When testing is most useful
| Situation | Why testing can help | Common caveat |
|---|---|---|
| Familial hypercholesterolemia | Can support a diagnosis and help with family cascade testing. | A negative result does not always rule out inherited cholesterol risk. |
| Hypertrophic cardiomyopathy | Can help confirm the cause and identify relatives who need screening. | A variant of uncertain significance should not be treated like a diagnosis. |
| Arrhythmogenic right ventricular cardiomyopathy or other inherited rhythm disease | Can support syndrome-specific family screening. | ECG, echo, Holter, and other heart tests still matter. |
| Sudden unexplained death in the family | Can guide evaluation of close relatives when the family pattern is concerning. | The most useful test often starts with the affected person if a sample is available. |
Before ordering
- Document ages, diagnoses, cholesterol levels, cardiac imaging results, rhythm findings, and sudden deaths in relatives.
- Ask whether the affected person in the family should be tested first if that person is available.
- Ask how results would change screening, medication, exercise advice, or family testing.

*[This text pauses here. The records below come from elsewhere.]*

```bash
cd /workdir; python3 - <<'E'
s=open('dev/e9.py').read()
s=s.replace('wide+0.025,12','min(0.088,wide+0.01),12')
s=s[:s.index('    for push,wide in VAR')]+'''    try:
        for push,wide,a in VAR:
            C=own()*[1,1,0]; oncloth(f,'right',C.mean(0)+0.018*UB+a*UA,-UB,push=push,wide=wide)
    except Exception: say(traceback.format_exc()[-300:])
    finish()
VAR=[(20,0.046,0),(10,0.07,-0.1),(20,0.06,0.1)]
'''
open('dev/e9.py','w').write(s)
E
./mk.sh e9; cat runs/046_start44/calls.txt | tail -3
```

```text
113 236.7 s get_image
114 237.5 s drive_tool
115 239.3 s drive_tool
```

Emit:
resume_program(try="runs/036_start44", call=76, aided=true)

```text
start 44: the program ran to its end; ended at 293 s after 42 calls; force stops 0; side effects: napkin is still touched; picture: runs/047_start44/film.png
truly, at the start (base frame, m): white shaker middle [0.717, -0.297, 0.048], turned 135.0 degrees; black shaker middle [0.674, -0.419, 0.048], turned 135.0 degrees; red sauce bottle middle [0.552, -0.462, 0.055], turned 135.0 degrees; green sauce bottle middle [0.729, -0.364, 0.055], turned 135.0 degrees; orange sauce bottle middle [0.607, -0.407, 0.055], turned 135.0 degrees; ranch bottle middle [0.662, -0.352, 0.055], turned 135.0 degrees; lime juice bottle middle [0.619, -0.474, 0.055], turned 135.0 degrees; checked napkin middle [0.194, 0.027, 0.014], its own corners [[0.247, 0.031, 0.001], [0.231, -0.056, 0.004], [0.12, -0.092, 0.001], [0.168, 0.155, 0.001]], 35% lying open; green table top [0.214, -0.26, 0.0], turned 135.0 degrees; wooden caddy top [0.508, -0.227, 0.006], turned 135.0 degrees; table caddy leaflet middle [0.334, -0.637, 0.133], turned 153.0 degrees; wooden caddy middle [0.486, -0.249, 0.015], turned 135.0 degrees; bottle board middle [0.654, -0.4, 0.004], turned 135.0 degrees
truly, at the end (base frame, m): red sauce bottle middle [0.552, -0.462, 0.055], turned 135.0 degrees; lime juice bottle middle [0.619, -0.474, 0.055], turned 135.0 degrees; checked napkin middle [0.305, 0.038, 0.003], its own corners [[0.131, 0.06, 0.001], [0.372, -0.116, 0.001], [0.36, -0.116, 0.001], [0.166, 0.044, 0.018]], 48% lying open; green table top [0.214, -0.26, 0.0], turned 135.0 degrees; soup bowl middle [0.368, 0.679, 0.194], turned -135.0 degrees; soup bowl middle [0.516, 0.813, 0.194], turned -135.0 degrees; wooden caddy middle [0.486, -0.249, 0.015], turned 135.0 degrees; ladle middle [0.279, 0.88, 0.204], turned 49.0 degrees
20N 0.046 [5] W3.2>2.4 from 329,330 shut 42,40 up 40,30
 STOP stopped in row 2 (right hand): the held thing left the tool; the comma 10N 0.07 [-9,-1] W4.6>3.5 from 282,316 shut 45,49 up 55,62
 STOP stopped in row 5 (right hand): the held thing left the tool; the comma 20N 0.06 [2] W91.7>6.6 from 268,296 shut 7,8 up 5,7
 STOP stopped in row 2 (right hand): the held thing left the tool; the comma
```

- Clarify whether genetic counseling is available before and after results.
How results are used
- Positive result: Can support a diagnosis and trigger cascade testing in relatives.
- Negative result: Does not always rule out inherited risk, especially when the family pattern is strong.
- Variant of uncertain significance: Usually should not change major medical decisions by itself.
- Known family variant: Can be used to test relatives more efficiently when the familial change is already identified.
When the lab report needs context
A general lab reference can explain the test, but it cannot tell you which relative should test first or whether the family pattern is truly inherited. If the result is unclear, family history and targeted counseling matter more than a single panel.
Questions to ask
- What diagnosis are we trying to confirm or rule out?
- Would the affected relative be a better first person to test?
- Will the result change screening or treatment for me or my family?
- Should this be paired with genetic counseling and heart testing?
- How should we interpret a negative result or a VUS?
FAQ
Who should be tested first in a family?
Usually the person with the clearest diagnosis or the strongest symptoms should be tested first, because that gives the best chance of finding the family variant.
Does a negative result rule out inherited heart disease?
No. A negative result can still leave inherited risk on the table, especially when the family history and heart testing are strongly suggestive.
What does a variant of uncertain significance mean?
It means the lab found a DNA change, but it is not yet clear whether it explains the condition. It usually should not be used alone to make major decisions.
Why does family history matter so much?
CDC notes that family health history helps identify inherited conditions that may show up before symptoms are obvious, and it guides who might need counseling or testing.
Is this the same as polygenic risk scoring?
No. The page here is about inherited disease testing and family variants, not a risk score built from many small DNA effects.
Should relatives still get heart screening if the genetic test is negative?
Sometimes yes. If the family pattern is strong, clinical screening can still be useful even when no variant is found.